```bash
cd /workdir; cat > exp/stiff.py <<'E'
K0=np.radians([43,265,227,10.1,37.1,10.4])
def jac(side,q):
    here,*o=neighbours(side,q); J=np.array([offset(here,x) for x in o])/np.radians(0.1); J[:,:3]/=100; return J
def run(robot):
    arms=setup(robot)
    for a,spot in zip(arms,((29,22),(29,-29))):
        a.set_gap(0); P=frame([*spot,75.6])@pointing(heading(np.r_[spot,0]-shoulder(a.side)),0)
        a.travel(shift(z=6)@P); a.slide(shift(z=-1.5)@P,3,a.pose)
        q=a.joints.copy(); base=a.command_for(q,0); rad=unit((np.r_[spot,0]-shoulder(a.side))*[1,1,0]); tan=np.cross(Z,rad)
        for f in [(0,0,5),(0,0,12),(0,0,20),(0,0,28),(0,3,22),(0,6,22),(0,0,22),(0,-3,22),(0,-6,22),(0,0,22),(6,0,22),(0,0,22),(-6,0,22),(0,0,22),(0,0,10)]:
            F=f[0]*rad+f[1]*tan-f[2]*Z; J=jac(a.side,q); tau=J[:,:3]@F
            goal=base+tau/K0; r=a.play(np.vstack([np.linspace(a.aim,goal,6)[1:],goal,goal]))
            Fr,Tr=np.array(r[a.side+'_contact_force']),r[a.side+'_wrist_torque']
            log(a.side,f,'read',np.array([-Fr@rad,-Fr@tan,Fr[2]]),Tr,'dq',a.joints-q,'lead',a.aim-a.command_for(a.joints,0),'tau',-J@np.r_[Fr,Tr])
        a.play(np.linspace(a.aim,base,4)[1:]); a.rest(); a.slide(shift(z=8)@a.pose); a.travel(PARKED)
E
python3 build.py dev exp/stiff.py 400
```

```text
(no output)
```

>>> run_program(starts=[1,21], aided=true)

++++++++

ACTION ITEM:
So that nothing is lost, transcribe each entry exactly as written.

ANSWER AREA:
```bash
cd /workdir; cat > exp/stiff.py <<'E'
K0=np.radians([43,265,227,10.1,37.1,10.4])
def jac(side,q):
    here,*o=neighbours(side,q); J=np.array([offset(here,x) for x in o])/np.radians(0.1); J[:,:3]/=100; return J
def run(robot):
    arms=setup(robot)
    for a,spot in zip(arms,((29,22),(29,-29))):
        a.set_gap(0); P=frame([*spot,75.6])@pointing(heading(np.r_[spot,0]-shoulder(a.side)),0)
        a.travel(shift(z=6)@P); a.slide(shift(z=-1.5)@P,3,a.pose)
        q=a.joints.copy(); base=a.command_for(q,0); rad=unit((np.r_[spot,0]-shoulder(a.side))*[1,1,0]); tan=np.cross(Z,rad)
        for f in [(0,0,5),(0,0,12),(0,0,20),(0,0,28),(0,3,22),(0,6,22),(0,0,22),(0,-3,22),(0,-6,22),(0,0,22),(6,0,22),(0,0,22),(-6,0,22),(0,0,22),(0,0,10)]:
            F=f[0]*rad+f[1]*tan-f[2]*Z; J=jac(a.side,q); tau=J[:,:3]@F
            goal=base+tau/K0; r=a.play(np.vstack([np.linspace(a.aim,goal,6)[1:],goal,goal]))
            Fr,Tr=np.array(r[a.side+'_contact_force']),r[a.side+'_wrist_torque']
            log(a.side,f,'read',np.array([-Fr@rad,-Fr@tan,Fr[2]]),Tr,'dq',a.joints-q,'lead',a.aim-a.command_for(a.joints,0),'tau',-J@np.r_[Fr,Tr])
        a.play(np.linspace(a.aim,base,4)[1:]); a.rest(); a.slide(shift(z=8)@a.pose); a.travel(PARKED)
E
python3 build.py dev exp/stiff.py 400
```

```text
(no output)
```

>>> run_program(starts=[1,21], aided=true)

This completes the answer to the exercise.